It’s been about 30 years since we last saw each other so I won’t assume that you remember me. … In brief, I have a wonderful wife and four great children ranging in age from 22 to 7. Yes, all with the same wife. Perhaps in a near-future letter I can give you a thorough review of the past three decades. However, the purpose of this writing is to vent some of my endless frustration over the church’s handling of its current scandal.

I have long since realized that a letter like this to my cardinal or anyone in the church hierarchy would, if responded to at all, result in some spiritual directive that I pray for the victims as well as the sinners. Such counsel comes up way too short for me.

In a kind definition I would be described as a “cafeteria Catholic.” For years, I chastised myself for my loss of belief in the process of the sacrament of penance, for my agreement with the use of artificial forms of birth control and for my increasing disenchantment with many of our church leaders. In the past few years, however, I have come to realize that I am very much in the mainstream of today’s American Catholics. I can always use a little redemption, but I believe that if I try to live each day as a better person I will somehow manage to slip between the Pearly Gates even if I received Communion a few thousand times without fasting for an hour before.

It is at this crossroads in my spiritual life that I am for the first time confronted with being ashamed to be a Catholic. There have been times in the past when I was embarrassed to be a part of this Roman monarchical religion. Learning of the pope’s indifference to the Holocaust as it unfolded is an example. But not until now have I ever been totally ashamed to claim to be a Catholic. My belief in God is a Christian belief, as is my acceptance of an eternal spiritual existence. My constant desire, yet often failed actions, to treat all people equally well comes from Christ, not from Rome or Philadelphia. In short, I live to be Christian while I fill out those Catholic offertory envelopes. I have two young children to whom I want to impart a “religion.” I want to set a good example for them but cannot bring myself to assure them that being Catholic is a necessary part of their salvation. Have pedophile priests caused this change in me? No, although their sins may well have stressed my shaky beliefs in this shaky institution. What has brought me to the point of trying to trade all my old holy cards for vintage baseball cards has been the church hierarchy’s handling and cover-up of this debacle.

In just a few weeks I have been bombarded with Cardinal Bernard Law’s excuses that poor record keeping allowed a pedophile priest to move to California with a glowing recommendation from the good cardinal. I have heard the cardinal of Philadelphia split hairs over the fact that many of the victims were in their teens and therefore these acts were not truly pedophilia.

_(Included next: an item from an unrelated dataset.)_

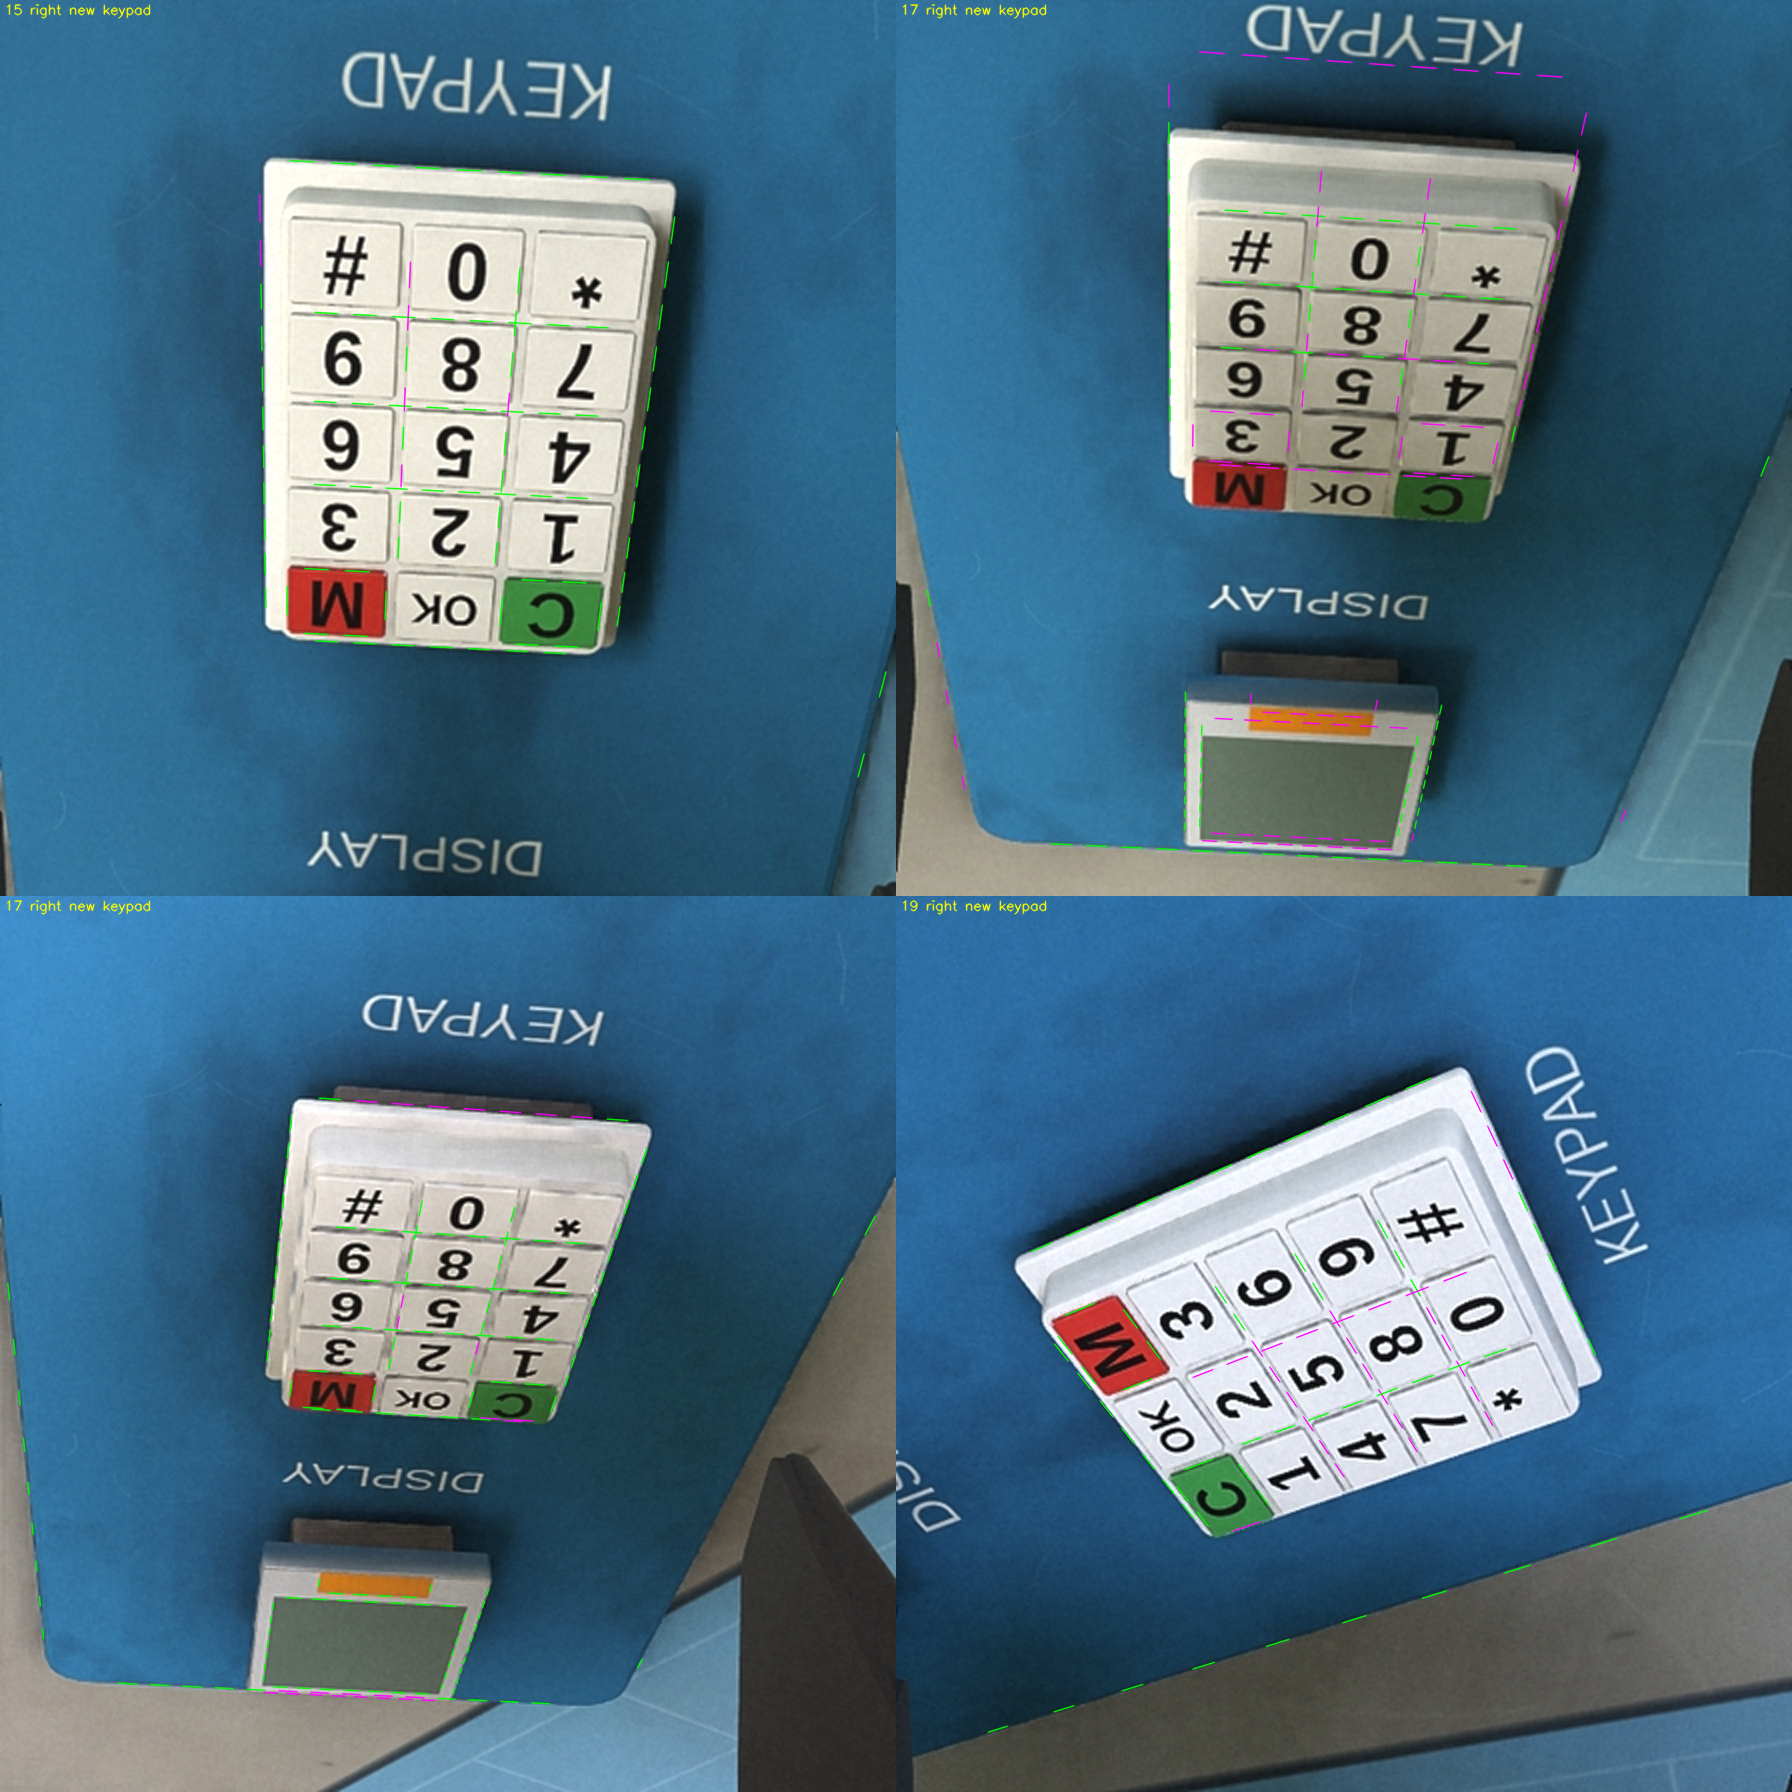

I have heard Law’s buddies declare that these errors happened “on his watch,” so he wants to stay around to correct them. The military context of the “on my watch” phrase has always been followed by a superior officer’s resignation. The general might say, “I didn’t know anything about this but since it happened on my watch, I will do the honorable thing and resign.” Since priests can’t relate to lay people, it’s not surprising that they can’t relate to the military code of honor. Law should resign immediately because he was an accessory to many molestations committed by priests whom he knew, or should have known, were pedophiles.

Bevilacqua of Philadelphia should be removed for his idiotic opinion that once you’re confirmed you’re no longer jailbait for a padre with a roaming eye. You’re sort of a semi-consenting adult, I guess.

In the midst of this mess my pastor claimed that a child is more likely to be molested at home (by his or her parents, I suppose) than by a priest. I’ll take my chances at home. Sure enough, the next week a priest formerly assigned to St. Ann’s in Phoenixville, Pa., resigned as a pastor in Philadelphia because while at St. Ann’s he repeatedly molested a then-15-year-old boy.

What’s at work here is a good ol’ holy boy network taking care of his own at the cost of hundreds of bodies and minds and several millions of your dollars and mine. There is a subconscious (at least) contempt for the laity by the all-male clergy of this organization, which I once called my church.

Our role is to contribute, to be contrite and to be quiet. What shame we all bear for those poor young men who would keep the secrets that the good fathers told them to keep. For generations we have doled out respect, not because it was earned but because it came in a collar.

So where do we go from here, my old friend? I’m checking out those Presbyterians who seem to have their act together. Perhaps I can make some great business contacts in that Calvinist setting. Or perhaps you and I can be co-popes of the new Catholic church in America. I’d have women priests (who came first, a woman or a priest?), artificial birth control but no abortion, and lay committees to handle all the money and a parish board to hire and fire pastors. This sounds so Martin Luther-esque. I do think we need a good reformation every 500 years or so.

It’s late, Tom, and I need a good rest. I pray that your white hair is from wisdom, not worry. I hope you are well. I yearn for the good old days when the sinner and the confessor were two different people. “Bless you, Father, for you have sinned.”

Our children are the greatest blessing on this earth. You and I know this as we feel that bond between father and child. How can a childless man ever know the depth of that bond? How can childish men be the judges of the depth of the hurt their brothers have caused?

Please continue to give the laity an avenue through which to vent this anguish, in which to perhaps find a solution to this destructive scandal.